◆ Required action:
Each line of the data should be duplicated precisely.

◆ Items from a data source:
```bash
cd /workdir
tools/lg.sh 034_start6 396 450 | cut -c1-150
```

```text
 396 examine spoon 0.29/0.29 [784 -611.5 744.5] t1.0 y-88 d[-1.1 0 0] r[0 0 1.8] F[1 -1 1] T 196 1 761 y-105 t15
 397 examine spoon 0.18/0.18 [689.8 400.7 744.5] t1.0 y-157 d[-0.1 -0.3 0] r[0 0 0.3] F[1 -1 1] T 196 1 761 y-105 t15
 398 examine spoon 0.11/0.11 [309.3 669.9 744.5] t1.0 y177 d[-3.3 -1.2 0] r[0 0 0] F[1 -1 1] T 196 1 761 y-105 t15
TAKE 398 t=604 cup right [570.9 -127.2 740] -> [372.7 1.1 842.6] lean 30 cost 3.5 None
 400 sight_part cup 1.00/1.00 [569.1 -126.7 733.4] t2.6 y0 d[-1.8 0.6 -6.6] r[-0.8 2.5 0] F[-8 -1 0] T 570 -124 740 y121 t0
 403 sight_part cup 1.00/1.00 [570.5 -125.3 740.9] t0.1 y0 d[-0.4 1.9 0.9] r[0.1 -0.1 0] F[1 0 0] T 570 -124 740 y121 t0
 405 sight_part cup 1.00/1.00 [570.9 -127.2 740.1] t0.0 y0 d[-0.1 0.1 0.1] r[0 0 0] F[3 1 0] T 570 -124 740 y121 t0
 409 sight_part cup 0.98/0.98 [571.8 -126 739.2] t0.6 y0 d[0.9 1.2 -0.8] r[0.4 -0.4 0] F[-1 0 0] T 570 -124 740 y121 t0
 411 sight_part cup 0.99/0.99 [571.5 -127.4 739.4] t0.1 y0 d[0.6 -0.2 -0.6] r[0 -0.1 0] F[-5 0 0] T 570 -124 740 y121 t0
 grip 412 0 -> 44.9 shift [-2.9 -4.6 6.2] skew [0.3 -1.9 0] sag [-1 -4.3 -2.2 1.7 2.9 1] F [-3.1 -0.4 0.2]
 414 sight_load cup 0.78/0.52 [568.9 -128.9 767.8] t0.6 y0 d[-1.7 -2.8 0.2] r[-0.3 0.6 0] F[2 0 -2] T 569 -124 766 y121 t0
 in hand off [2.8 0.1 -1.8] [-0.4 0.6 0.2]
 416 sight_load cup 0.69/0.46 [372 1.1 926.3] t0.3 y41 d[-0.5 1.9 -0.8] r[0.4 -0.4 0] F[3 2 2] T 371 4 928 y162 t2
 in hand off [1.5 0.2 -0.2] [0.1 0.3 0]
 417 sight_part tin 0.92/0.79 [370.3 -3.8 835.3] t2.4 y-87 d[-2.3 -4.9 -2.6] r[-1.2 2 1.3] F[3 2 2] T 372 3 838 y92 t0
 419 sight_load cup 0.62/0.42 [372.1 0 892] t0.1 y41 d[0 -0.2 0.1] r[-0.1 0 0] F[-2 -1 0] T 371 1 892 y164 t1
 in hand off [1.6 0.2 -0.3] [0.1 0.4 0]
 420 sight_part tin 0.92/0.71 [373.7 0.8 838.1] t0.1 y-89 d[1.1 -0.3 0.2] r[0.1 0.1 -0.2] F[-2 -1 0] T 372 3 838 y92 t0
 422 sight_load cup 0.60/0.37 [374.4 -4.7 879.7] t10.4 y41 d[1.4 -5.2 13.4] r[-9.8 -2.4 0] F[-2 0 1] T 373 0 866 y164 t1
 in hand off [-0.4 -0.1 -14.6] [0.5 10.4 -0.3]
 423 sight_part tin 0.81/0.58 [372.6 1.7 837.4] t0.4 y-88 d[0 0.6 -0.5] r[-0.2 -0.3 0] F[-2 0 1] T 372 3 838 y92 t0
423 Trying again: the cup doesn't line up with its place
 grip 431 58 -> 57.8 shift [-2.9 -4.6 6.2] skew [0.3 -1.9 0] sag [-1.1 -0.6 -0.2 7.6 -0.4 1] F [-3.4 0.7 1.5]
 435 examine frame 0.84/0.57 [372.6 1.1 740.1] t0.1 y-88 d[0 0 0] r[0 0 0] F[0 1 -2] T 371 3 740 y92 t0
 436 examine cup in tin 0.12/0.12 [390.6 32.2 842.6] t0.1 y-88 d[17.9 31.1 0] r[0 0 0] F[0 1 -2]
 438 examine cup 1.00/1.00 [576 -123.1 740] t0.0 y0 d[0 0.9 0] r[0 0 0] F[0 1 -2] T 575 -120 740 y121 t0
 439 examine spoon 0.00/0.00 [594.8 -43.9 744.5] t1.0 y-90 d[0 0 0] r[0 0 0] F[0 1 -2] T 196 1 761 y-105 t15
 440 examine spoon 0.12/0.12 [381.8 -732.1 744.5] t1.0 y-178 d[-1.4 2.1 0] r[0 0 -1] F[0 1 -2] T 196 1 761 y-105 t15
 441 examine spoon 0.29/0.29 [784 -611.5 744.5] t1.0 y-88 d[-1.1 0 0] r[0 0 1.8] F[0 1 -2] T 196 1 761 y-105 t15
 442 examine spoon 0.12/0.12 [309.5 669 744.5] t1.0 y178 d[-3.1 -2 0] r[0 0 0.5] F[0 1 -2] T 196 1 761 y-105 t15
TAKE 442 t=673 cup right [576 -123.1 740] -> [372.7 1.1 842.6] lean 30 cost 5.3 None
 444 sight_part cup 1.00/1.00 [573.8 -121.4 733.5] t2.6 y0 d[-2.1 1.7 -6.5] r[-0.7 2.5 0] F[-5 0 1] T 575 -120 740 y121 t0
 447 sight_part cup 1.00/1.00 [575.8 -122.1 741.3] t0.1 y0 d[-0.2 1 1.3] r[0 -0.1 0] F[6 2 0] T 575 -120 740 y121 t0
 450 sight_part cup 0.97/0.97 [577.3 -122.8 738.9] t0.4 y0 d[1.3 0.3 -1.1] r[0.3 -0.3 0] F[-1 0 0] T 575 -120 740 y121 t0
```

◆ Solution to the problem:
```bash
cd /workdir
tools/lg.sh 034_start6 396 450 | cut -c1-150
```

```text
 396 examine spoon 0.29/0.29 [784 -611.5 744.5] t1.0 y-88 d[-1.1 0 0] r[0 0 1.8] F[1 -1 1] T 196 1 761 y-105 t15
 397 examine spoon 0.18/0.18 [689.8 400.7 744.5] t1.0 y-157 d[-0.1 -0.3 0] r[0 0 0.3] F[1 -1 1] T 196 1 761 y-105 t15
 398 examine spoon 0.11/0.11 [309.3 669.9 744.5] t1.0 y177 d[-3.3 -1.2 0] r[0 0 0] F[1 -1 1] T 196 1 761 y-105 t15
TAKE 398 t=604 cup right [570.9 -127.2 740] -> [372.7 1.1 842.6] lean 30 cost 3.5 None
 400 sight_part cup 1.00/1.00 [569.1 -126.7 733.4] t2.6 y0 d[-1.8 0.6 -6.6] r[-0.8 2.5 0] F[-8 -1 0] T 570 -124 740 y121 t0
 403 sight_part cup 1.00/1.00 [570.5 -125.3 740.9] t0.1 y0 d[-0.4 1.9 0.9] r[0.1 -0.1 0] F[1 0 0] T 570 -124 740 y121 t0
 405 sight_part cup 1.00/1.00 [570.9 -127.2 740.1] t0.0 y0 d[-0.1 0.1 0.1] r[0 0 0] F[3 1 0] T 570 -124 740 y121 t0
 409 sight_part cup 0.98/0.98 [571.8 -126 739.2] t0.6 y0 d[0.9 1.2 -0.8] r[0.4 -0.4 0] F[-1 0 0] T 570 -124 740 y121 t0
 411 sight_part cup 0.99/0.99 [571.5 -127.4 739.4] t0.1 y0 d[0.6 -0.2 -0.6] r[0 -0.1 0] F[-5 0 0] T 570 -124 740 y121 t0
 grip 412 0 -> 44.9 shift [-2.9 -4.6 6.2] skew [0.3 -1.9 0] sag [-1 -4.3 -2.2 1.7 2.9 1] F [-3.1 -0.4 0.2]
 414 sight_load cup 0.78/0.52 [568.9 -128.9 767.8] t0.6 y0 d[-1.7 -2.8 0.2] r[-0.3 0.6 0] F[2 0 -2] T 569 -124 766 y121 t0
 in hand off [2.8 0.1 -1.8] [-0.4 0.6 0.2]
 416 sight_load cup 0.69/0.46 [372 1.1 926.3] t0.3 y41 d[-0.5 1.9 -0.8] r[0.4 -0.4 0] F[3 2 2] T 371 4 928 y162 t2
 in hand off [1.5 0.2 -0.2] [0.1 0.3 0]
 417 sight_part tin 0.92/0.79 [370.3 -3.8 835.3] t2.4 y-87 d[-2.3 -4.9 -2.6] r[-1.2 2 1.3] F[3 2 2] T 372 3 838 y92 t0
 419 sight_load cup 0.62/0.42 [372.1 0 892] t0.1 y41 d[0 -0.2 0.1] r[-0.1 0 0] F[-2 -1 0] T 371 1 892 y164 t1
 in hand off [1.6 0.2 -0.3] [0.1 0.4 0]
 420 sight_part tin 0.92/0.71 [373.7 0.8 838.1] t0.1 y-89 d[1.1 -0.3 0.2] r[0.1 0.1 -0.2] F[-2 -1 0] T 372 3 838 y92 t0
 422 sight_load cup 0.60/0.37 [374.4 -4.7 879.7] t10.4 y41 d[1.4 -5.2 13.4] r[-9.8 -2.4 0] F[-2 0 1] T 373 0 866 y164 t1
 in hand off [-0.4 -0.1 -14.6] [0.5 10.4 -0.3]
 423 sight_part tin 0.81/0.58 [372.6 1.7 837.4] t0.4 y-88 d[0 0.6 -0.5] r[-0.2 -0.3 0] F[-2 0 1] T 372 3 838 y92 t0
423 Trying again: the cup doesn't line up with its place
 grip 431 58 -> 57.8 shift [-2.9 -4.6 6.2] skew [0.3 -1.9 0] sag [-1.1 -0.6 -0.2 7.6 -0.4 1] F [-3.4 0.7 1.5]
 435 examine frame 0.84/0.57 [372.6 1.1 740.1] t0.1 y-88 d[0 0 0] r[0 0 0] F[0 1 -2] T 371 3 740 y92 t0
 436 examine cup in tin 0.12/0.12 [390.6 32.2 842.6] t0.1 y-88 d[17.9 31.1 0] r[0 0 0] F[0 1 -2]
 438 examine cup 1.00/1.00 [576 -123.1 740] t0.0 y0 d[0 0.9 0] r[0 0 0] F[0 1 -2] T 575 -120 740 y121 t0
 439 examine spoon 0.00/0.00 [594.8 -43.9 744.5] t1.0 y-90 d[0 0 0] r[0 0 0] F[0 1 -2] T 196 1 761 y-105 t15
 440 examine spoon 0.12/0.12 [381.8 -732.1 744.5] t1.0 y-178 d[-1.4 2.1 0] r[0 0 -1] F[0 1 -2] T 196 1 761 y-105 t15
 441 examine spoon 0.29/0.29 [784 -611.5 744.5] t1.0 y-88 d[-1.1 0 0] r[0 0 1.8] F[0 1 -2] T 196 1 761 y-105 t15
 442 examine spoon 0.12/0.12 [309.5 669 744.5] t1.0 y178 d[-3.1 -2 0] r[0 0 0.5] F[0 1 -2] T 196 1 761 y-105 t15
TAKE 442 t=673 cup right [576 -123.1 740] -> [372.7 1.1 842.6] lean 30 cost 5.3 None
 444 sight_part cup 1.00/1.00 [573.8 -121.4 733.5] t2.6 y0 d[-2.1 1.7 -6.5] r[-0.7 2.5 0] F[-5 0 1] T 575 -120 740 y121 t0
 447 sight_part cup 1.00/1.00 [575.8 -122.1 741.3] t0.1 y0 d[-0.2 1 1.3] r[0 -0.1 0] F[6 2 0] T 575 -120 740 y121 t0
 450 sight_part cup 0.97/0.97 [577.3 -122.8 738.9] t0.4 y0 d[1.3 0.3 -1.1] r[0.3 -0.3 0] F[-1 0 0] T 575 -120 740 y121 t0
```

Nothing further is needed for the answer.